His Honor states the evidence, but does not find as a fact that the account made out by the defendant, signed 17 August, 1870, was filed as a final account, but we need not consider the question of the statute of limitations, as we are of the opinion that the judgment rendered at Spring Term, 1870, from which there was no appeal, and the final account stated by the clerk on 16 July, 1885, constituted a bar to the plaintiffs' recovery in this action.

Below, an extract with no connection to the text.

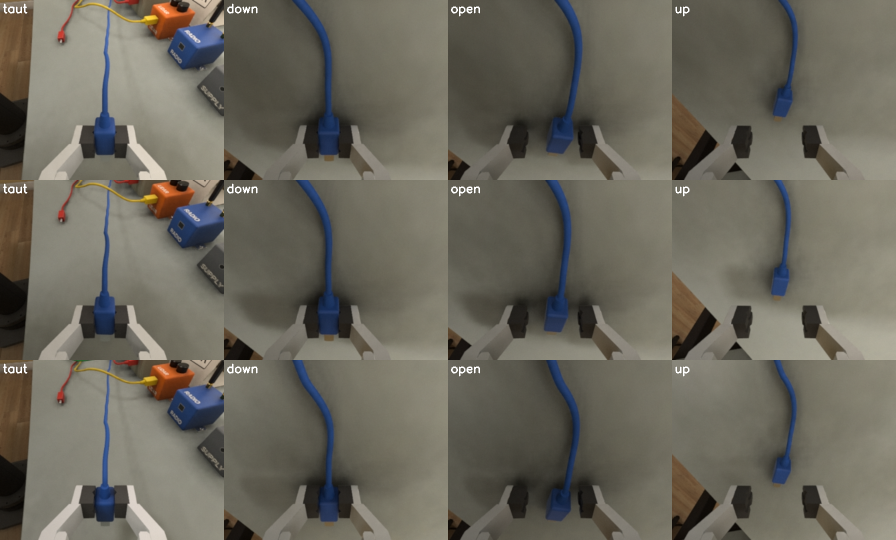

If it be said that the judgment rendered at Spring Term, 1870, in the action brought by these plaintiffs on the administration bond, on which this action is brought, was not a judgment upon the merits, because it does not definitely appear that any report was made by the clerk of an account and settlement of the estate of the intestate as directed by the order of reference in that action. The answer is, if the judgment be treated as a nonsuit, a new action for the same cause may be brought within one year. The Code, sec. 166. That action was brought by the widow of the intestate and the present plaintiffs on the administration bond of the defendant in 1868 for an account, and this action is brought by the present plaintiffs, who (except the widow, who (471) has no interest in this action) are the same as in that action against the same defendants on the same administration bond in 1885 for the same purpose, and the judgment in the former action is conclusive as to the parties and privies thereto as to everything that might have been litigated and settled in said action, within the scope of the particular issues or matters actually litigated and determined, and the matters or things necessarily implied by them. Williams v. Clouse,91 N.C. 323; Black on Judgments, secs. 609, 610, 613, 615, 633, 644; Freeman on Judgments, sec. 319a.
The plaintiffs allege in their complaint, "that the administrator has not made his final settlement nor filed his final account for same." The record shows, and the fact is found, that at the instance of the plaintiffs the final account of the defendant was audited and filed, the plaintiffs being present and contesting various items therein. There is no *Page 342 allegation of any fraud or mistake in the final account so audited, nor is it attacked in any way by the plaintiffs, and it is at least prima facie correct. Allen v. Royster, 107 N.C. 278, and the cases cited. We are not called upon to review Rowland v. Thompson, 64 N.C. 714, in which the practice that should be observed in taking the final account of administrators is laid down. According to the practice there stated, either party dissatisfied with the final account as audited may appeal. There is no error.
Affirmed.
Cited: Donnelly v. Wilcox, 113 N.C. 409; Bean v. Bean, 135 N.C. 94;Rich v. Morisey, 149 N.C. 48; Marler v. Golden, 172 N.C. 825.